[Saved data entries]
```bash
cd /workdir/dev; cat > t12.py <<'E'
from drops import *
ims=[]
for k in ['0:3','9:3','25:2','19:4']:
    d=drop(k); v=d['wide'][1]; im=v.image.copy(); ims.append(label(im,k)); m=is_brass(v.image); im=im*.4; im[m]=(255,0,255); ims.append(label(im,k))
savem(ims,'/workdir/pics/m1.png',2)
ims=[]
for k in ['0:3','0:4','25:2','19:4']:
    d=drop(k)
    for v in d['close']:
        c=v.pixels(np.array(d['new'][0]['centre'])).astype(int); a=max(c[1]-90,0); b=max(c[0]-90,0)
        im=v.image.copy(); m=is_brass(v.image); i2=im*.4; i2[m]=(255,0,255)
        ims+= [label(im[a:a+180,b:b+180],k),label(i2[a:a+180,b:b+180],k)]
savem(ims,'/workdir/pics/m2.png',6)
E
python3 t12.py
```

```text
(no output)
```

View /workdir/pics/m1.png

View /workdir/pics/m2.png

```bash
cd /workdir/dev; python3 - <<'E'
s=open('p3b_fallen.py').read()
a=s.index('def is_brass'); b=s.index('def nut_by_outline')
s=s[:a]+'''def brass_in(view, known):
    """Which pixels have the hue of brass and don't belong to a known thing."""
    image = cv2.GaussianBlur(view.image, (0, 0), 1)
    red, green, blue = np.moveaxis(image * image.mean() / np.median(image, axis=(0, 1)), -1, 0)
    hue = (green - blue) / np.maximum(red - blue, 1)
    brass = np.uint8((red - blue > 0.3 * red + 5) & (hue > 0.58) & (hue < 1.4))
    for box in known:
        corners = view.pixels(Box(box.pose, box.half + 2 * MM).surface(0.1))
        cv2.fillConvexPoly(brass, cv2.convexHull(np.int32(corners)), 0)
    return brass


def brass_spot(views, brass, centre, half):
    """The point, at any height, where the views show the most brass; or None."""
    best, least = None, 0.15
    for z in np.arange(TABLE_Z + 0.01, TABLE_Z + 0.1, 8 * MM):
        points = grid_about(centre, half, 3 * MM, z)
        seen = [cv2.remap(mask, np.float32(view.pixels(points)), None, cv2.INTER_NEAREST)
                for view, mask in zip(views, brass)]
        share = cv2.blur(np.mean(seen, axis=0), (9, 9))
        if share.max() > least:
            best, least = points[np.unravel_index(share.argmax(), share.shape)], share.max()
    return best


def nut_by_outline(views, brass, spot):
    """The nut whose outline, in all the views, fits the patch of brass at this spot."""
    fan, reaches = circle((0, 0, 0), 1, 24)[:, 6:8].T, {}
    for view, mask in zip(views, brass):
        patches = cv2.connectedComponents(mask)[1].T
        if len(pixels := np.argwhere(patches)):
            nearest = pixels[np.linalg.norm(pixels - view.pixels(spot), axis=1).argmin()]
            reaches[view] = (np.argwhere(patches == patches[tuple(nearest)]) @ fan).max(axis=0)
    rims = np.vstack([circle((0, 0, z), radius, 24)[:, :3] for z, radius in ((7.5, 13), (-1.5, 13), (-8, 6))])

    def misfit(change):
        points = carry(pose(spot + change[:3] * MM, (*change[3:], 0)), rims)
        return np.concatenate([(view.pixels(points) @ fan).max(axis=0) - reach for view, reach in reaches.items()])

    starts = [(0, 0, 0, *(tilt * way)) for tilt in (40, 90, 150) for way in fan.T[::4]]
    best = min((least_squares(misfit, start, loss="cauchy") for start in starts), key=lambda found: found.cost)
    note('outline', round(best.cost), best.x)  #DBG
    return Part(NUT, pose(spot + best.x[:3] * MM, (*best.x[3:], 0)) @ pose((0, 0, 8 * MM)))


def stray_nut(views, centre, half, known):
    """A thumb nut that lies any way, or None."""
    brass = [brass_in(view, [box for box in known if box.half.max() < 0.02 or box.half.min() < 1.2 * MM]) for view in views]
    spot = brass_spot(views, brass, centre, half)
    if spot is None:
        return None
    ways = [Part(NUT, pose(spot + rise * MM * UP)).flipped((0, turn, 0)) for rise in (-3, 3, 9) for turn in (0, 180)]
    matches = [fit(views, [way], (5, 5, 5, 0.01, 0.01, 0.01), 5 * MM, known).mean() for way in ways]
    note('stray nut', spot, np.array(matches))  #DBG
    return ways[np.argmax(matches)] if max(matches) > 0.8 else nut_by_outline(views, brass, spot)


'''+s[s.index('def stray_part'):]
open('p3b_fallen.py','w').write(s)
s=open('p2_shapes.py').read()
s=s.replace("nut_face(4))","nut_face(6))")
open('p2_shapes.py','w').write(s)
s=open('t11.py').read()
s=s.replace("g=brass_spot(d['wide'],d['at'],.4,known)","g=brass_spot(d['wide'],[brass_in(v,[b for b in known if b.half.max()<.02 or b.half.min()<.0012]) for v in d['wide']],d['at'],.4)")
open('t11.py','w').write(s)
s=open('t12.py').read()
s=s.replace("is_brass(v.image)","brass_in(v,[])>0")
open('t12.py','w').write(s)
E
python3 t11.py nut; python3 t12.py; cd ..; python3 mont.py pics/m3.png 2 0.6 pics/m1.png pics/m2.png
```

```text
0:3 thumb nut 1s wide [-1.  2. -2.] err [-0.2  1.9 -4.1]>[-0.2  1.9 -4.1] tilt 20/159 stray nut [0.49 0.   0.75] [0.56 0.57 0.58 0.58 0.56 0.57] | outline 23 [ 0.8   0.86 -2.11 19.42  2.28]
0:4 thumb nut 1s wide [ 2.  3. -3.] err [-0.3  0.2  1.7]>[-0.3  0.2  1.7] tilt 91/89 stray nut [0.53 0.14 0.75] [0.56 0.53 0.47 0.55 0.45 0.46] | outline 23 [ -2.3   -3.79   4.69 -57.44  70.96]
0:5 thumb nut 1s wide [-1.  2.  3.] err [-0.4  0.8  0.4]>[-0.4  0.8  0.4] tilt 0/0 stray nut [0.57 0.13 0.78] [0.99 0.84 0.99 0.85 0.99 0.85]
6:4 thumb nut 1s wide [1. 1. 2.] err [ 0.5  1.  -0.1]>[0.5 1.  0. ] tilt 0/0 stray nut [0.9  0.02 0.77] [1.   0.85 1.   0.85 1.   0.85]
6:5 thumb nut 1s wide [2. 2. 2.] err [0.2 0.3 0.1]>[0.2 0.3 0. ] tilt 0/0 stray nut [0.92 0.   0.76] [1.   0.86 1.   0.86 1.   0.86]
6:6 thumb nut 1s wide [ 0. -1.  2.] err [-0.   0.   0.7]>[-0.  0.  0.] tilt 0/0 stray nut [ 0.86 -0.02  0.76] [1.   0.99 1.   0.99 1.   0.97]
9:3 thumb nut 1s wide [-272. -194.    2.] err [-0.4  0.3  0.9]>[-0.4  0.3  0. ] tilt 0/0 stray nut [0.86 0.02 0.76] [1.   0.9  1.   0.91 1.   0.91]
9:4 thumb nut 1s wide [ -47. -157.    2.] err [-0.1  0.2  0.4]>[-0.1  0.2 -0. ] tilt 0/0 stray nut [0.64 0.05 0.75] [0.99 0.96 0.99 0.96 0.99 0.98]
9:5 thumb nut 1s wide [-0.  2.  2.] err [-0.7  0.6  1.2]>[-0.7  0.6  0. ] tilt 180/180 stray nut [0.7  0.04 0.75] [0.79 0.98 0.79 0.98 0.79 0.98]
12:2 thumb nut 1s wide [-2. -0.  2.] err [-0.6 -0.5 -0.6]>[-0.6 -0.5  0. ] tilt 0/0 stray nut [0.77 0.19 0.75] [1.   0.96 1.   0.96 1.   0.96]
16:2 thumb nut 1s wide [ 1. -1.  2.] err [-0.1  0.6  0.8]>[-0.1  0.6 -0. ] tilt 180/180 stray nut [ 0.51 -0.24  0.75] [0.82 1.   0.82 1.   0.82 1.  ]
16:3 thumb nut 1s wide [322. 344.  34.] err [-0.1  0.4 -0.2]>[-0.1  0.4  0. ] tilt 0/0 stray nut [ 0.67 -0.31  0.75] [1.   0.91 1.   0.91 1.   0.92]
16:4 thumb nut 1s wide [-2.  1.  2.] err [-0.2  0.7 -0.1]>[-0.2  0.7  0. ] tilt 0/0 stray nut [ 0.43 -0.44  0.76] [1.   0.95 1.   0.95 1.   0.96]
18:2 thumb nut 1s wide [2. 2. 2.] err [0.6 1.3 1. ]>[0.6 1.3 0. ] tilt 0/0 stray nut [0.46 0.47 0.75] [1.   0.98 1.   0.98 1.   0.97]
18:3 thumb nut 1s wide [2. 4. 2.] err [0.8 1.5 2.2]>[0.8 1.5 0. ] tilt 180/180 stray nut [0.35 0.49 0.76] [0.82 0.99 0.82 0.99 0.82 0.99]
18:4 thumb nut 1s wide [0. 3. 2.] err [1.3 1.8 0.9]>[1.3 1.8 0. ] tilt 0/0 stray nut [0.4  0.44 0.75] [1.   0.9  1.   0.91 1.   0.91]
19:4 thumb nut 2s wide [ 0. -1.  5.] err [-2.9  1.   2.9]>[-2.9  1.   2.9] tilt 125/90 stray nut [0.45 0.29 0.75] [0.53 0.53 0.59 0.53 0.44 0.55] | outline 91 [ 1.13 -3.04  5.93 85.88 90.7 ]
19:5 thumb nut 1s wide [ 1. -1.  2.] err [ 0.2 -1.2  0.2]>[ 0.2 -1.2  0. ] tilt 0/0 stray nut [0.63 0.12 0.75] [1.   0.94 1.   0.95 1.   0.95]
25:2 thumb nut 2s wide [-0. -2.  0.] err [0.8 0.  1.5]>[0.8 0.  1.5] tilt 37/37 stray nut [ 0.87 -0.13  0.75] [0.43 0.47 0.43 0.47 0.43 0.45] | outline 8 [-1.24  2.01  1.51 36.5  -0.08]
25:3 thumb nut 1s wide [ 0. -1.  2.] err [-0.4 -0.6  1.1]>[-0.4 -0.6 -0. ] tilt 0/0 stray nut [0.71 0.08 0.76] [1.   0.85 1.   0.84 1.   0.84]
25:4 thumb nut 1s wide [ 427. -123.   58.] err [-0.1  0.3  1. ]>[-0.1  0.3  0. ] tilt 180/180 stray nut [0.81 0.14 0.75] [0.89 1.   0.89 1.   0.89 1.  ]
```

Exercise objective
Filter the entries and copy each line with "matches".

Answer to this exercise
    matches = [fit(views, [way], (5, 5, 5, 0.01, 0.01, 0.01), 5 * MM, known).mean() for way in ways]
    note('stray nut', spot, np.array(matches))  #DBG
    return ways[np.argmax(matches)] if max(matches) > 0.8 else nut_by_outline(views, brass, spot)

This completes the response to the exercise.